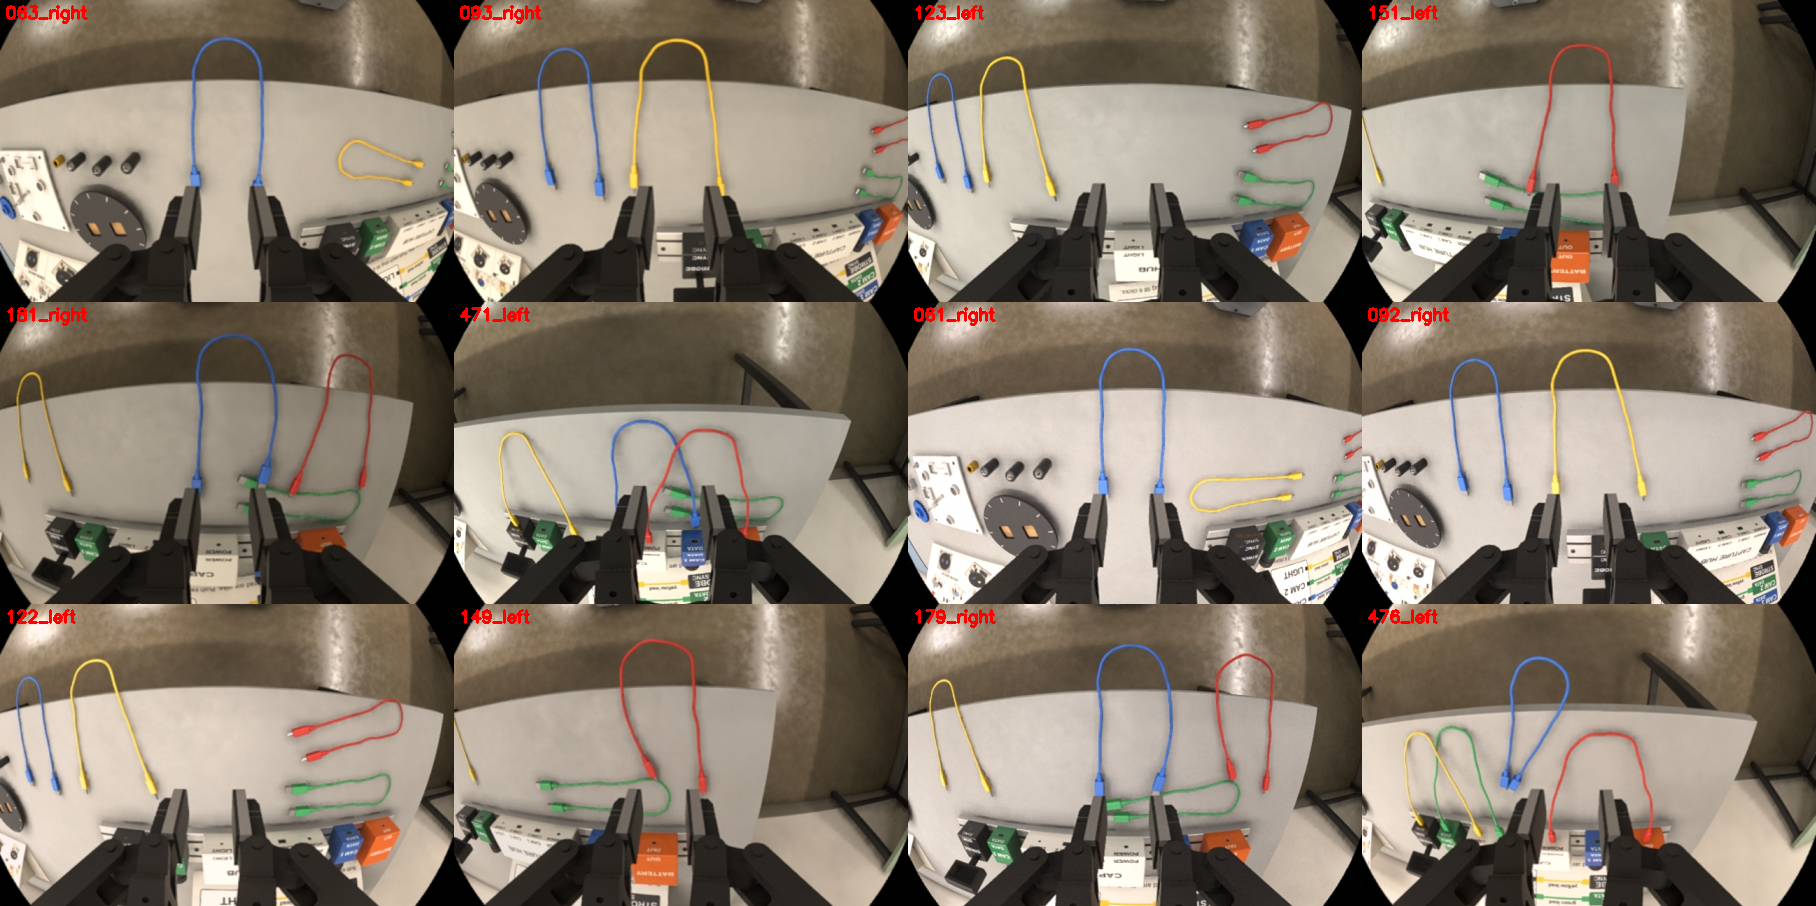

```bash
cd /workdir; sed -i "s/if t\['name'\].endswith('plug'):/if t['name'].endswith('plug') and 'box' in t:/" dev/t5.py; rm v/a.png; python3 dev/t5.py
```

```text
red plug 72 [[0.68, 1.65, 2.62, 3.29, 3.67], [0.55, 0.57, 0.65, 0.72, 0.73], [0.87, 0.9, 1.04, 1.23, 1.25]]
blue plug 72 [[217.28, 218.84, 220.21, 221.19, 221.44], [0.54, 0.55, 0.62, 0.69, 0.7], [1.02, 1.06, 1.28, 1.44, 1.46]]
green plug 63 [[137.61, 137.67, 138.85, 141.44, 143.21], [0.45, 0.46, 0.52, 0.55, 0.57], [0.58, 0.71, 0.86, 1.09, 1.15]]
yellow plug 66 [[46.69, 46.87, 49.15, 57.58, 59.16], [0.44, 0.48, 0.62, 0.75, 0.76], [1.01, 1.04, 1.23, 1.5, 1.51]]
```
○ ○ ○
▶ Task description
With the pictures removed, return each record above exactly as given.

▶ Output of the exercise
```bash
cd /workdir; sed -i "s/if t\['name'\].endswith('plug'):/if t['name'].endswith('plug') and 'box' in t:/" dev/t5.py; rm v/a.png; python3 dev/t5.py
```

```text
red plug 72 [[0.68, 1.65, 2.62, 3.29, 3.67], [0.55, 0.57, 0.65, 0.72, 0.73], [0.87, 0.9, 1.04, 1.23, 1.25]]
blue plug 72 [[217.28, 218.84, 220.21, 221.19, 221.44], [0.54, 0.55, 0.62, 0.69, 0.7], [1.02, 1.06, 1.28, 1.44, 1.46]]
green plug 63 [[137.61, 137.67, 138.85, 141.44, 143.21], [0.45, 0.46, 0.52, 0.55, 0.57], [0.58, 0.71, 0.86, 1.09, 1.15]]
yellow plug 66 [[46.69, 46.87, 49.15, 57.58, 59.16], [0.44, 0.48, 0.62, 0.75, 0.76], [1.01, 1.04, 1.23, 1.5, 1.51]]
```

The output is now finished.